Traitement et perspectives
Il n’y a pas encore de traitement capable de bloquer ni de ralentir significativement l’évolution de la Maladie d’Alzheimer mais un certain nombre d’innovations thérapeutiques (vaccins anti-amyloide et autres) sont à un stade avancé de développement. Beaucoup d’équipes travaillent, pour permettre l’émergence de cette nouvelle ère thérapeutique, à la mise au point de marqueurs biologiques ou d’imagerie cérébrale qui permettraient un diagnostic le plus précoce possible (comme le sérodiagnostic d’infection à HIV longtemps avant le diagnostic de SIDA). Les résultats présentés dans l’article publié suggèrent que le diagnostic précoce de maladie d’Alzheimer serait possible jusqu’à plus de 10 ans avant le début du stade de démence.
« Dès qu’un test fiable de dépistage de la MA sera validé, peut-être dans les 2-3 ans qui viennent vu les moyens mis par les états, les laboratoires de recherche et les sociétés spécialisées, on pourra passer aux essais thérapeutiques dans la maladie d’Alzheimer “asymptomatique”, avant le stade irréversible et lourd de conséquences familiales, sociales et budgétaires de la démence avérée. » Pr Jean-François Dartigues, PUPH au service de neurologie du CHU de Bordeaux.
« Traiter à un stade plus précoce pourrait augmenter les chances de succès. En outre ralentir l’évolution de la maladie d’Alzheimer a beaucoup plus de chances d’avoir un impact majeur en santé publique au stade pré-démentiel (du fait de l’espérance de vie courte de cette population très âgée) qu’au stade de démence avérée où les déficits cognitifs et fonctionnels sont déjà lourds de conséquences. » Pr Jean-Marc Orgogozo, neurologue, responsable du pôle neurosciences cliniques du CHU de Bordeaux.
Prise en charge de la maladie d’Alzheimer au CHU de Bordeaux : Des consultations mémoire à Pellegrin et à l’Hôpital Xavier Arnozan
Le Centre de Mémoire de Ressources et de Recherche (CMRR) d’Aquitaine implanté au CHU de Bordeaux a été labellisé par l’Agence Régionale de l’Hospitalisation (ARH) en 2002 lors de la création des 13 premiers CMRR de France.
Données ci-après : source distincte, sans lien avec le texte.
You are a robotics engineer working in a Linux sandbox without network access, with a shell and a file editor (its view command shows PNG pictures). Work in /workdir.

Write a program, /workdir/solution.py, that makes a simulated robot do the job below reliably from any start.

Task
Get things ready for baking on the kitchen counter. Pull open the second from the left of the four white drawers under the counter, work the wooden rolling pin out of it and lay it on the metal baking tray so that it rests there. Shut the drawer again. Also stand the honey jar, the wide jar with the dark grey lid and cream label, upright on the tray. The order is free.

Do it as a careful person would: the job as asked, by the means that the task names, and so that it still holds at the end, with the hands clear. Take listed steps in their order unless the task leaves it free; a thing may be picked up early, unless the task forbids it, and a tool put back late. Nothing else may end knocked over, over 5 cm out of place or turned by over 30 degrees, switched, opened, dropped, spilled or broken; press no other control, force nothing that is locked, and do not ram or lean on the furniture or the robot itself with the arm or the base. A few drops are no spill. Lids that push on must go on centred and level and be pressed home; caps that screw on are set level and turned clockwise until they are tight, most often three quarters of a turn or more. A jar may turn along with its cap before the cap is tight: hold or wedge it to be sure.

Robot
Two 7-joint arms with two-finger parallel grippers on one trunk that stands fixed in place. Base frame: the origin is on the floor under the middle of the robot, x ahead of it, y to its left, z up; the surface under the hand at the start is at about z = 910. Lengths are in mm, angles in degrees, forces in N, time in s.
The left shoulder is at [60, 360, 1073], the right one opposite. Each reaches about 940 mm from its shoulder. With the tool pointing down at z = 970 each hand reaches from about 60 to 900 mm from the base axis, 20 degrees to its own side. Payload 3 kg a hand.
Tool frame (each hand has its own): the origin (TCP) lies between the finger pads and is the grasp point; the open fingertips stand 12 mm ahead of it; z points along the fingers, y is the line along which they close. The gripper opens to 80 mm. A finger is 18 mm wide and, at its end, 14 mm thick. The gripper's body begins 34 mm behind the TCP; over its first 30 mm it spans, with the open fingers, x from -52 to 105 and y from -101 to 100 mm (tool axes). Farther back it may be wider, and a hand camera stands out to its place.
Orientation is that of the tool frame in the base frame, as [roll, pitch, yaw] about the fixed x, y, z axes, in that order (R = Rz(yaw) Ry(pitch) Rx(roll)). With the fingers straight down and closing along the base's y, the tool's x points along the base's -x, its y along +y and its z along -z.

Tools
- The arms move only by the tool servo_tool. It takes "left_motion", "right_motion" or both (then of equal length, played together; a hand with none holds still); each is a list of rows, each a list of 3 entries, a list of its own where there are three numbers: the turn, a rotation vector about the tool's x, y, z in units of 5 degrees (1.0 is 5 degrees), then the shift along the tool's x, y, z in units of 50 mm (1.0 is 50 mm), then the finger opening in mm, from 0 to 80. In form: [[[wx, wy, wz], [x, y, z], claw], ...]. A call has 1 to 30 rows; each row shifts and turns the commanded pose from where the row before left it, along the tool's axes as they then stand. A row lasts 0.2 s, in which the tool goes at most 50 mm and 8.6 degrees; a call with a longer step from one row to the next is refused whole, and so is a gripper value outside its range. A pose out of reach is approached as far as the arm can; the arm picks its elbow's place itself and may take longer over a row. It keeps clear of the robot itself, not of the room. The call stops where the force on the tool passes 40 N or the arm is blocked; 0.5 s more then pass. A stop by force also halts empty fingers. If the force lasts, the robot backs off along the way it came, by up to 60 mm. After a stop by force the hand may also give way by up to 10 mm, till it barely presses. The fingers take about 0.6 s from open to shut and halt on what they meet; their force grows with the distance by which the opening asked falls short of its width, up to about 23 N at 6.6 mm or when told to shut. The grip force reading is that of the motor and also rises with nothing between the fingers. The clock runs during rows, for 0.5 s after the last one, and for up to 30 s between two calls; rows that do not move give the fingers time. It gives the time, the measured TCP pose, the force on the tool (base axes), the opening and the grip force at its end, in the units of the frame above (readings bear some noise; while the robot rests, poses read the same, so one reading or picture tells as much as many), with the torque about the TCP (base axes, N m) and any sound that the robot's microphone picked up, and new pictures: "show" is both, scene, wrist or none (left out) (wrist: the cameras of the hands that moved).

Le Pr Jean François Dartigues, neurologue, est coordonnateur du CMRR et le Pr Muriel Rainfray, gériatre, est coordonnateur adjoint.
Consultation Mémoire : données quantitatives et qualitatives par site (2007)
Au CHU de Bordeaux, le CMRR est implanté sur deux sites :
– l’un plus spécifiquement neurologique, dirigé par Jean-François Dartigues, est situé dans le pôle de neurosciences cliniques du Groupe Hospitalier Pellegrin,
– l’autre plus spécifiquement gériatrique, dirigé par Muriel Rainfray, est situé dans le pôle de gérontologie clinique du Groupe Hospitalier Sud (à l’Hôpital Xavier Arnozan).
Pôle neurosciences cliniques du groupe Hospitalier Pellegrin
– 799 patients ont été vus au moins une fois à la consultation mémoire (dont 389 nouveaux patients).
– La moyenne d’âge est de 73,4 ans. 17,7% ont 60 ans et moins, 22,6% ont entre 61 et 70 ans, 39,1% ont entre 71 et 80 ans et 20,7% ont 80 ans et plus.
– Les démences représentent le diagnostic le plus souvent porté avec 59,3% des cas. La maladie d’Alzheimer est la cause la plus fréquente avec 40,9% des cas.
Pôle gérontologie clinique du groupe Hospitalier Sud (Hôpital Xavier Arnozan)
– Le pôle accueille chaque année 750 patients dont plus de 200 nouveaux.
– La moyenne d’âge des patients est de 83 ans et leur suivi de plusieurs années y compris quand ils sont entrés en institution.
– Des réunions pour les familles dans le cadre de l’aide aux aidants sont mises en place et animées par les médecins, les assistantes sociales et les psychologues. Un suivi personnalisé des patients et de leurs familles est assuré par la consultation mémoire, notamment en cas de « crise familiale ».